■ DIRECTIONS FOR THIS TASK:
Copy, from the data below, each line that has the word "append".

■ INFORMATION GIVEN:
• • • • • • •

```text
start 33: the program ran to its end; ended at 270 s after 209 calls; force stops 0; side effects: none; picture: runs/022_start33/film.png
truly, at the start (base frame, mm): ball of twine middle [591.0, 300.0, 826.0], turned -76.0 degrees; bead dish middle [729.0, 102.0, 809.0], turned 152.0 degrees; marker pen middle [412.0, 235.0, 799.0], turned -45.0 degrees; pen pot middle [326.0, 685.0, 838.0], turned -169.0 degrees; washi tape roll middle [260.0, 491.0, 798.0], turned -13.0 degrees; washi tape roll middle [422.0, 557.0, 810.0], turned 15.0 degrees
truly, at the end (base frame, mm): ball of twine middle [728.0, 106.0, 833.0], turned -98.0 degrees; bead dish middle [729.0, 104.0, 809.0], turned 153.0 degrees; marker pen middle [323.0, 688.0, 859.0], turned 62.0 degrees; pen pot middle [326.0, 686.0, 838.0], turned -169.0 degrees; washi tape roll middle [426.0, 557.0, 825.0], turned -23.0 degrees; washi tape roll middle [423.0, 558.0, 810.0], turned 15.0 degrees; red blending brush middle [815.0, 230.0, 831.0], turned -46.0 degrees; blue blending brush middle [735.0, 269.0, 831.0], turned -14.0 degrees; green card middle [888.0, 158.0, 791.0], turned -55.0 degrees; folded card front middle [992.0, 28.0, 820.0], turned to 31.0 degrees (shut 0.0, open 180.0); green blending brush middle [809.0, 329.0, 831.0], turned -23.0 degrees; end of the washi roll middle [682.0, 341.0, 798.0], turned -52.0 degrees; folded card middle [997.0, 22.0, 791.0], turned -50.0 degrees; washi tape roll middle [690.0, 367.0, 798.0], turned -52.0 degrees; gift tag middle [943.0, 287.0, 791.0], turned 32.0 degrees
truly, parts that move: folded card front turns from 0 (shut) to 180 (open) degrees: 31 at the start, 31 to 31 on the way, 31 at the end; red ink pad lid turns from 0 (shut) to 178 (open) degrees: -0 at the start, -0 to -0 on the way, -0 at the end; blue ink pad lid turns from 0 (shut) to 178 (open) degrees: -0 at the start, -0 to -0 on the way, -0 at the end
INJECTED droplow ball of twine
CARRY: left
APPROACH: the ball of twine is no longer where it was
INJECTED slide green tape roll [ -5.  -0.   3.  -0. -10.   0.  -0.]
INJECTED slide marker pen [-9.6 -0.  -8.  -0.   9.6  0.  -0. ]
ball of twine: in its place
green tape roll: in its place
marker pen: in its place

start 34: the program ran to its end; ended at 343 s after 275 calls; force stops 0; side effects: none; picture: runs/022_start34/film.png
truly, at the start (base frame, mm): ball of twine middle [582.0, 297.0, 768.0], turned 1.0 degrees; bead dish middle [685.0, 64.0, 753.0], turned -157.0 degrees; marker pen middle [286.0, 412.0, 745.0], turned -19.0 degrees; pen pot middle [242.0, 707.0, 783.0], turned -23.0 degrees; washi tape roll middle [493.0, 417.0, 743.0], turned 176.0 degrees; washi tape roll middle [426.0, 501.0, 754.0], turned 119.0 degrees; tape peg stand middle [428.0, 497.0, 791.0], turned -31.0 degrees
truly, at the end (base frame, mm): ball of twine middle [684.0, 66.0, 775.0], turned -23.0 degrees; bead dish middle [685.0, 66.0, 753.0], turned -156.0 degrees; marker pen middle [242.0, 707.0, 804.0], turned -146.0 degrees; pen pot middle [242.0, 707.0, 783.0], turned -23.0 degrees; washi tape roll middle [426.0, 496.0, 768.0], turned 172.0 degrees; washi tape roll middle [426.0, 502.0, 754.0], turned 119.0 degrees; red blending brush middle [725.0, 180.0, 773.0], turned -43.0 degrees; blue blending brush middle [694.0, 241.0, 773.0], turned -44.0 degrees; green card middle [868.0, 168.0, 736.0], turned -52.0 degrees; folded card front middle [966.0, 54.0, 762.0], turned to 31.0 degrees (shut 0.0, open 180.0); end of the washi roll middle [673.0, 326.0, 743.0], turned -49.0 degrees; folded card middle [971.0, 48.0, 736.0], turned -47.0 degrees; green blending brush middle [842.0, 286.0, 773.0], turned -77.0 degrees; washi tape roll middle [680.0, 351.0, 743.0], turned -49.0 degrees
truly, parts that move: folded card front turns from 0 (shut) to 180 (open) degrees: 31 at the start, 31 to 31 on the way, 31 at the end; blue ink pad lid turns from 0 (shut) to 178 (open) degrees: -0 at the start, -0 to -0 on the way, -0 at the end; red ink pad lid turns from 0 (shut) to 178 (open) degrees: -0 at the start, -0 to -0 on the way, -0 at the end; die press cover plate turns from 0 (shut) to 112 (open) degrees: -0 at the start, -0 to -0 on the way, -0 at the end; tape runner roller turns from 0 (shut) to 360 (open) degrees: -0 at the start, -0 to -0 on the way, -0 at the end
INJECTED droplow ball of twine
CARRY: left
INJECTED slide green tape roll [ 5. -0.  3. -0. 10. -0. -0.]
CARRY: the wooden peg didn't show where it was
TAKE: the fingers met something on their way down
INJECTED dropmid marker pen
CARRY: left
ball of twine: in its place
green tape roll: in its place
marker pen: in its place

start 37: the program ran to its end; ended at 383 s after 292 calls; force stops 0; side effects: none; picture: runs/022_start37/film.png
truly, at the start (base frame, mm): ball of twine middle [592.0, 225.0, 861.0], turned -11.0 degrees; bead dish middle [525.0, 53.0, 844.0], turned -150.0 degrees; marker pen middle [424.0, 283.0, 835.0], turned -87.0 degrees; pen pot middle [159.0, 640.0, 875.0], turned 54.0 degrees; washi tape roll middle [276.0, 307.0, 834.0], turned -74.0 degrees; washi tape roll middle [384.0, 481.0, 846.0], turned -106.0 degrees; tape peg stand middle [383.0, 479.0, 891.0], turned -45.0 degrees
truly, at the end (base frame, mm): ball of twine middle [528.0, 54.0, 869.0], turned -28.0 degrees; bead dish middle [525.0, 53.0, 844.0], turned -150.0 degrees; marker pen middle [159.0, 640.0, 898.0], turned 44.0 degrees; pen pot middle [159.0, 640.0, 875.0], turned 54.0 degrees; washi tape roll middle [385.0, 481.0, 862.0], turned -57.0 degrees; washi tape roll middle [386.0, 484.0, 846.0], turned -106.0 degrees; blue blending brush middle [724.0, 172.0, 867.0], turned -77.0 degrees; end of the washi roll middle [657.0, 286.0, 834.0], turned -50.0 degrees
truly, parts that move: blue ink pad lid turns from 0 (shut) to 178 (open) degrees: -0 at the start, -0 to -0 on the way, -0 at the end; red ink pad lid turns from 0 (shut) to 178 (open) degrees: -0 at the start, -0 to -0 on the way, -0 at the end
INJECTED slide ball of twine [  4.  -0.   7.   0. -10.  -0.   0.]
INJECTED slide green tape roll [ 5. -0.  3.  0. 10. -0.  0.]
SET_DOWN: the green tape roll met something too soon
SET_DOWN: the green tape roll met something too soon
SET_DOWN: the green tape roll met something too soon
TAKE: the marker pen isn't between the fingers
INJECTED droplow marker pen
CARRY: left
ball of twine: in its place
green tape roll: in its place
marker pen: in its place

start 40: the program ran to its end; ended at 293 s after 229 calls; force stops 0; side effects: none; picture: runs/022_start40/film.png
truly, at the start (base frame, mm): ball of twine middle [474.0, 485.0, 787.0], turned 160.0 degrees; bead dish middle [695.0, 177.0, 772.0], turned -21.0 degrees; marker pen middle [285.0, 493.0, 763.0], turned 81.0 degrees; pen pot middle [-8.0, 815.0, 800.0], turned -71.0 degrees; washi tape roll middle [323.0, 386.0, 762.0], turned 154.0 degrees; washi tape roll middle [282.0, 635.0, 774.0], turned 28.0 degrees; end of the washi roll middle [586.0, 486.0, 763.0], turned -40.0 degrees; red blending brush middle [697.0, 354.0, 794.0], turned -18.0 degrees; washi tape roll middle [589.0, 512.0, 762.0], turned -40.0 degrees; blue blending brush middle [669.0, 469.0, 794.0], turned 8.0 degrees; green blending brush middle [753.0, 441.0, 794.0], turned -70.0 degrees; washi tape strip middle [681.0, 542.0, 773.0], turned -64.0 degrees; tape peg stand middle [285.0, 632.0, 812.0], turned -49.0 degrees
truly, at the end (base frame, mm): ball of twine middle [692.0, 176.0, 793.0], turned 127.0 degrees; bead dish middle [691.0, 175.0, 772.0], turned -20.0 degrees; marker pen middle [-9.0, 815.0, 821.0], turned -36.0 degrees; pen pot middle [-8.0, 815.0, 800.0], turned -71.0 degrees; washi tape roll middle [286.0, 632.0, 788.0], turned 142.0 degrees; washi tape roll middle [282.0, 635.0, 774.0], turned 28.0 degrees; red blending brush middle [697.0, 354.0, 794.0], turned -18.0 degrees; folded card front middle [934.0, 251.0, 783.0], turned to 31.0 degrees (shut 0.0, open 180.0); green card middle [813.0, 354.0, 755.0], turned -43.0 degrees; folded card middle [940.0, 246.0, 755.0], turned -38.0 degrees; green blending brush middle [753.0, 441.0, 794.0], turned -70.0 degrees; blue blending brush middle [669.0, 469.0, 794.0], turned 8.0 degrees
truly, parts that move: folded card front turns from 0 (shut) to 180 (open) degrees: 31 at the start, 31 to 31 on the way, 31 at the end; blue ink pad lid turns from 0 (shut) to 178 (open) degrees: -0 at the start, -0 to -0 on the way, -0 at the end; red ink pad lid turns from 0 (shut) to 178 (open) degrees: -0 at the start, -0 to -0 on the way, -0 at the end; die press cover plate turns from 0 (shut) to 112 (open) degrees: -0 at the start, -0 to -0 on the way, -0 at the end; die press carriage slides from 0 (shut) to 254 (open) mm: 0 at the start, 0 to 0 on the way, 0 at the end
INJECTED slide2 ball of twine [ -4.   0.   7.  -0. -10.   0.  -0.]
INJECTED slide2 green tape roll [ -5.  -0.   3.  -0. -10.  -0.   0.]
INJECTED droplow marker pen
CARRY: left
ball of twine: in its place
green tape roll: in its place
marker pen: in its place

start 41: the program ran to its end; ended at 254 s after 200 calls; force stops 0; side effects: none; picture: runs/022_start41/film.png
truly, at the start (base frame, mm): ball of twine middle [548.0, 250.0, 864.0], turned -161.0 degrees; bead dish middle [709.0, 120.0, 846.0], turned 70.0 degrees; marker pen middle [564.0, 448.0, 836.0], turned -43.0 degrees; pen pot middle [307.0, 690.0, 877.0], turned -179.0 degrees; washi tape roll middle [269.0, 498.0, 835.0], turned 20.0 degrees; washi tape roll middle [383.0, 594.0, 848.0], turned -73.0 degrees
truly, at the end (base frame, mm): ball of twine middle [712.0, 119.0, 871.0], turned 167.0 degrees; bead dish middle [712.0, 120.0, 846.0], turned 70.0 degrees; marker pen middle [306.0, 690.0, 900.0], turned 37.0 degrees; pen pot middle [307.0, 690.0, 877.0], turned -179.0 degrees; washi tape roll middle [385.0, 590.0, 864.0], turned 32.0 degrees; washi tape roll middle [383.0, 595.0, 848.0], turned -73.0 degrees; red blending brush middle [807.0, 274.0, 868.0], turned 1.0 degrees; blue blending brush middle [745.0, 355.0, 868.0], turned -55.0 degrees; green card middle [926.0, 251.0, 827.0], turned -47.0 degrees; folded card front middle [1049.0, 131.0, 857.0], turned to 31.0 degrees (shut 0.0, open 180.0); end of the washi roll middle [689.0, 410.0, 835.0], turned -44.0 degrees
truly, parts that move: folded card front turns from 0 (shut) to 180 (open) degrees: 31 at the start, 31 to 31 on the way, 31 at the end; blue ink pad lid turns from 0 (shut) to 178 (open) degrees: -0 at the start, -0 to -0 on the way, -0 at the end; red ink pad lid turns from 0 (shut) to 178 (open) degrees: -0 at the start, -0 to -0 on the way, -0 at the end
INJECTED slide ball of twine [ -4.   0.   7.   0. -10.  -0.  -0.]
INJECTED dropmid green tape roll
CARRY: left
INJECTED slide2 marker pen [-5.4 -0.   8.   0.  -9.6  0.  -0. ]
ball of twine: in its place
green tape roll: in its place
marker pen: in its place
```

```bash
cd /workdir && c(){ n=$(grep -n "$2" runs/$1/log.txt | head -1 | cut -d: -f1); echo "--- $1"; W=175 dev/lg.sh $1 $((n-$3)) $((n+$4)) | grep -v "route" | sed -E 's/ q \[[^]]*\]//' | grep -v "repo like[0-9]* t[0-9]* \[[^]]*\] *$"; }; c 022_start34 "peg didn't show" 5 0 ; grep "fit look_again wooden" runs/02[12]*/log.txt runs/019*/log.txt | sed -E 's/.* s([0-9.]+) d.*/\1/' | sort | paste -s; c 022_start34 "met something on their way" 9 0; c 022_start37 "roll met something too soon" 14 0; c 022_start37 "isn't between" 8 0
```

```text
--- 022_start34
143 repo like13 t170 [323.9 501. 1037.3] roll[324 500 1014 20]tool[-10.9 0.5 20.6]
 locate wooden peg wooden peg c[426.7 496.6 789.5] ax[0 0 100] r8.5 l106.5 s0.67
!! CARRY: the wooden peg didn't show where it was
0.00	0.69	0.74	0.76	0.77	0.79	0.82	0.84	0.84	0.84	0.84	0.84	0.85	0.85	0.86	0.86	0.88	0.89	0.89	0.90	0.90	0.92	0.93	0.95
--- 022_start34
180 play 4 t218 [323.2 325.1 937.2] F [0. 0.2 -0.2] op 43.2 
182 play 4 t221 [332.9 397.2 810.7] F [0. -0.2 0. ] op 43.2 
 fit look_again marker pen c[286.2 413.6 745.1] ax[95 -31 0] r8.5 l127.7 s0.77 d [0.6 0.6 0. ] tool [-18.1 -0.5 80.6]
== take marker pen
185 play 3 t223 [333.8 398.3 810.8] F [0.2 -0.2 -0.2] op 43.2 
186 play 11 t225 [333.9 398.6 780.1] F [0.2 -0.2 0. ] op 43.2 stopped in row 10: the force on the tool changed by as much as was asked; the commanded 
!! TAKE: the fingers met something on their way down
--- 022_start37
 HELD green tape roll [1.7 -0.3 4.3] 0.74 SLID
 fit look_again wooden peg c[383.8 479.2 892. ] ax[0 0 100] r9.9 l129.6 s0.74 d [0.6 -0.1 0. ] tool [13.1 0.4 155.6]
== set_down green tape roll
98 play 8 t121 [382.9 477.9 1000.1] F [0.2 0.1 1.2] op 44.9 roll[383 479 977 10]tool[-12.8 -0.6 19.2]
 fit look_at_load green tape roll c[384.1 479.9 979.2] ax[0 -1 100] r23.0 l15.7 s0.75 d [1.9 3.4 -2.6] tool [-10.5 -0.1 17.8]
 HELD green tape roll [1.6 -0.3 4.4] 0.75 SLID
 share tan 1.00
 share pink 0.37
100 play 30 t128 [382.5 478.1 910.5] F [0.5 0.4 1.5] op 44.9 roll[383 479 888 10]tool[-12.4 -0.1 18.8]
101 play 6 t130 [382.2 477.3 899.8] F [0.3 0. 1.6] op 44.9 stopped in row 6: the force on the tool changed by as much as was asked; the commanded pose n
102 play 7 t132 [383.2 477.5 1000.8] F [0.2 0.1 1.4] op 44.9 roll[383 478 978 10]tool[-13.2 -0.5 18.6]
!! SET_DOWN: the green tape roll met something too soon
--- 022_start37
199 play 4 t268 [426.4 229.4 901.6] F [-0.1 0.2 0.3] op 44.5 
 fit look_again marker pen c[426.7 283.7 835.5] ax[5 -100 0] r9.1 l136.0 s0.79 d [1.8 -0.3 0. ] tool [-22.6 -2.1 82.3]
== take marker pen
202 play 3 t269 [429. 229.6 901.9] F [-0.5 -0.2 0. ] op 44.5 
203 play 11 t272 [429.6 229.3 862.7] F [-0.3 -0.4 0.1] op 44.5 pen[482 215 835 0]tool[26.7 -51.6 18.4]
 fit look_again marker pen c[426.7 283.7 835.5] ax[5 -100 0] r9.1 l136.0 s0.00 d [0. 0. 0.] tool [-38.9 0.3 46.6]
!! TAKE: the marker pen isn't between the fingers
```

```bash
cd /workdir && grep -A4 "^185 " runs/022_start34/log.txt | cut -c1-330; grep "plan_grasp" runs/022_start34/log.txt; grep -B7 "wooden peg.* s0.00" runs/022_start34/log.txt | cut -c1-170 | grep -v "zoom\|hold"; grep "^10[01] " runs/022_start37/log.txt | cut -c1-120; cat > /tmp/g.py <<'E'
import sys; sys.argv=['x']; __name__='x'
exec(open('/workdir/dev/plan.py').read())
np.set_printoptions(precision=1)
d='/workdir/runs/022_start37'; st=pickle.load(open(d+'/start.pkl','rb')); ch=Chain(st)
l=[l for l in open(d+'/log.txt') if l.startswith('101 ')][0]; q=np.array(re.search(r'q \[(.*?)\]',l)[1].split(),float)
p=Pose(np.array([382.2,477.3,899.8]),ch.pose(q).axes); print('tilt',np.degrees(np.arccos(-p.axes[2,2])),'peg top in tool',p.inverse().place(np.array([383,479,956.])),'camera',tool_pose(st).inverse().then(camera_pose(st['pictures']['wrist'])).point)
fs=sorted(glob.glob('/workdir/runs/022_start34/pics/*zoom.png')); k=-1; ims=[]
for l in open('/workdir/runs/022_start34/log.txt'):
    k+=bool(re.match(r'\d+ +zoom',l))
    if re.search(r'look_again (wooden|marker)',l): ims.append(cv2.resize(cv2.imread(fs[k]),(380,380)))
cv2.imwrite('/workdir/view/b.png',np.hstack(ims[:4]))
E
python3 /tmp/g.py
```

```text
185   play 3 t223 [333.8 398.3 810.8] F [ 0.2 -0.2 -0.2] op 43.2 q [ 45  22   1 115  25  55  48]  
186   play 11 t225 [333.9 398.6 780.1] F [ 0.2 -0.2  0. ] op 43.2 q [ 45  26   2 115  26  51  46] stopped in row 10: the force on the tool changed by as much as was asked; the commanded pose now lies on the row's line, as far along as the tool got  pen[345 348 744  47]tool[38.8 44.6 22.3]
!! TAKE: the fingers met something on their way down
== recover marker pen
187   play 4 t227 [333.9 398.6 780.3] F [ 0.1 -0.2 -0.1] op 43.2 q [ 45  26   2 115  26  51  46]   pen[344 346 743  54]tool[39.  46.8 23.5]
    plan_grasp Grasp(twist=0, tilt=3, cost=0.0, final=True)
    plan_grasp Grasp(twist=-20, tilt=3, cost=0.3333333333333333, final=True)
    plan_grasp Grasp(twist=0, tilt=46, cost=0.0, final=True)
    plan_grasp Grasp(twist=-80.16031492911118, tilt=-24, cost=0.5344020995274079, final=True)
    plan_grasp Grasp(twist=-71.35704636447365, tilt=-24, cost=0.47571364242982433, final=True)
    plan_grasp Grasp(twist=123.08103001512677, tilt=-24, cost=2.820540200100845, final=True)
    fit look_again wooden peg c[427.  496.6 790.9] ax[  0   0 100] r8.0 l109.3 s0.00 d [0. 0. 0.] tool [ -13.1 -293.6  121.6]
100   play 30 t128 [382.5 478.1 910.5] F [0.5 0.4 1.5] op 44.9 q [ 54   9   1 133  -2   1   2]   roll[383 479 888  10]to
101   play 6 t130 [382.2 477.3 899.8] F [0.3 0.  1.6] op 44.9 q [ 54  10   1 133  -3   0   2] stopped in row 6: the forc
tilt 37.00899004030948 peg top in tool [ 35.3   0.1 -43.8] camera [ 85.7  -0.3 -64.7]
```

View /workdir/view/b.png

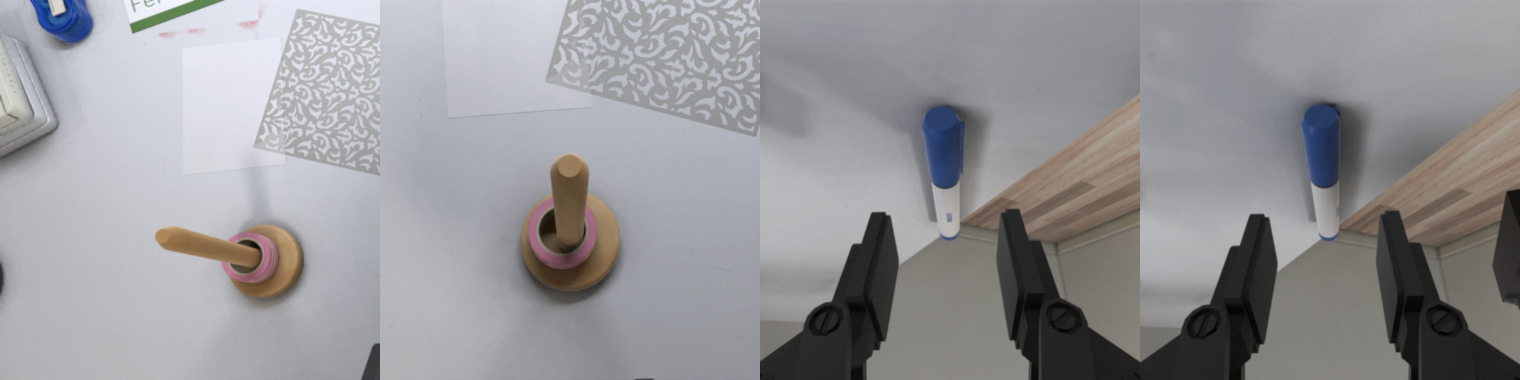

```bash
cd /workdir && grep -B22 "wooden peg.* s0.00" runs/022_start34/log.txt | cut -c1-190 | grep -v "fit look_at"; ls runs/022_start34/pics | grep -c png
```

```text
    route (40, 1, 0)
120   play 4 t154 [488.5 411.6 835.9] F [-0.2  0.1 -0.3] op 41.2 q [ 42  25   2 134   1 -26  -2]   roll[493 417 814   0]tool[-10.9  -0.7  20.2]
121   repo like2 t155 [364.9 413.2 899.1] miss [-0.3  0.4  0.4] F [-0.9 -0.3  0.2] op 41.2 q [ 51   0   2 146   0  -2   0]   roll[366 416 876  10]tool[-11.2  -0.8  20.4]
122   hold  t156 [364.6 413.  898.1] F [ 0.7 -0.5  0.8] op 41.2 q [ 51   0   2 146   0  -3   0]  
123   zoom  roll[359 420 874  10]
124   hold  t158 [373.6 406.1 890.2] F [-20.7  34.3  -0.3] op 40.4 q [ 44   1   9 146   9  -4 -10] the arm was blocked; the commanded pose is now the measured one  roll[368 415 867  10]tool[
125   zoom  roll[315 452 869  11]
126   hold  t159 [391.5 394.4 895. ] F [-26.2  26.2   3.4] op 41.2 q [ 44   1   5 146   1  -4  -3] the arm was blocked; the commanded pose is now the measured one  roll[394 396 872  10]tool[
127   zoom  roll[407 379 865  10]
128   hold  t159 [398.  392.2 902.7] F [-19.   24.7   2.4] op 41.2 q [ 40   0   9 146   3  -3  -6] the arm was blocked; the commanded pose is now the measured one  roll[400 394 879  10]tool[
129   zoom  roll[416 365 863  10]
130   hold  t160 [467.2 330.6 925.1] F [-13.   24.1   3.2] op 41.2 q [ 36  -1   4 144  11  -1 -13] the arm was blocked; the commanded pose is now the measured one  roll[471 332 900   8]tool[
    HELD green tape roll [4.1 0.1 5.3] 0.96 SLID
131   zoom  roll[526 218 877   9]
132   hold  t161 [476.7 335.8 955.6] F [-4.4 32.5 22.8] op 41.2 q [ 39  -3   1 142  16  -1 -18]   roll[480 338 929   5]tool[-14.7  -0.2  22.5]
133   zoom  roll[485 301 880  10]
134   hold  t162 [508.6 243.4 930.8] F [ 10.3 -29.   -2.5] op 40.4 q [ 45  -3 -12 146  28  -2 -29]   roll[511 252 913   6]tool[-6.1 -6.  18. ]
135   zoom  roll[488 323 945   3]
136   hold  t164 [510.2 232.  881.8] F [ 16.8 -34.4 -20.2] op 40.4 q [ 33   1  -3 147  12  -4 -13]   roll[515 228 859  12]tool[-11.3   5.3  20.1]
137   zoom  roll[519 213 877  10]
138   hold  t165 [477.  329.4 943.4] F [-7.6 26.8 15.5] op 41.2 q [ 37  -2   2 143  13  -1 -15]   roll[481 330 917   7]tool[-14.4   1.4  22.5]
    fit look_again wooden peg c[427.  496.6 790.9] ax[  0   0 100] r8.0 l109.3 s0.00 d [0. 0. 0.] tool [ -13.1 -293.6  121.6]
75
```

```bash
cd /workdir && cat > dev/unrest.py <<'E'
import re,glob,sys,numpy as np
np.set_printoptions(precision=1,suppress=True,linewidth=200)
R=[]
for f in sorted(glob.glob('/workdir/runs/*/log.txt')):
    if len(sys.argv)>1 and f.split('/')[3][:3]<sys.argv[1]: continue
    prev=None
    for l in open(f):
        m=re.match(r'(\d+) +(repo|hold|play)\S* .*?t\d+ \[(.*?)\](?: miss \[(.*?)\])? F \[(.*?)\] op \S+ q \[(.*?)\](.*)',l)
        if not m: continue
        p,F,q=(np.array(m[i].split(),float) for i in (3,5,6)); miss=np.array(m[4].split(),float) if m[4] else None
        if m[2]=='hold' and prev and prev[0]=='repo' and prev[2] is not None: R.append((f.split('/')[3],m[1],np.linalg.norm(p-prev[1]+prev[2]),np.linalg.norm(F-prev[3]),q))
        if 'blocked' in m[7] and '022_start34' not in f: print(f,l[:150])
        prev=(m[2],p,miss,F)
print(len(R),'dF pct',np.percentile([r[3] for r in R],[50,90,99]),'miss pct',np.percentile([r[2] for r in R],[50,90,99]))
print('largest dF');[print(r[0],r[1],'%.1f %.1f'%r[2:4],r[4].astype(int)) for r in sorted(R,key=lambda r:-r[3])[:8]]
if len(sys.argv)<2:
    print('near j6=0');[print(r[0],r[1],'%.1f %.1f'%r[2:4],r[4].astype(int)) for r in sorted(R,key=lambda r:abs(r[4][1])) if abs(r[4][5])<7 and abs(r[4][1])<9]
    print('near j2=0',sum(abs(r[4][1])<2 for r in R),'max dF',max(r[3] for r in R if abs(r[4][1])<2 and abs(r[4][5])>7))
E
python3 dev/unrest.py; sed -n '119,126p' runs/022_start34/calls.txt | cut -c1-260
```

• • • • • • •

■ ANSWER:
    if re.search(r'look_again (wooden|marker)',l): ims.append(cv2.resize(cv2.imread(fs[k]),(380,380)))
        if m[2]=='hold' and prev and prev[0]=='repo' and prev[2] is not None: R.append((f.split('/')[3],m[1],np.linalg.norm(p-prev[1]+prev[2]),np.linalg.norm(F-prev[3]),q))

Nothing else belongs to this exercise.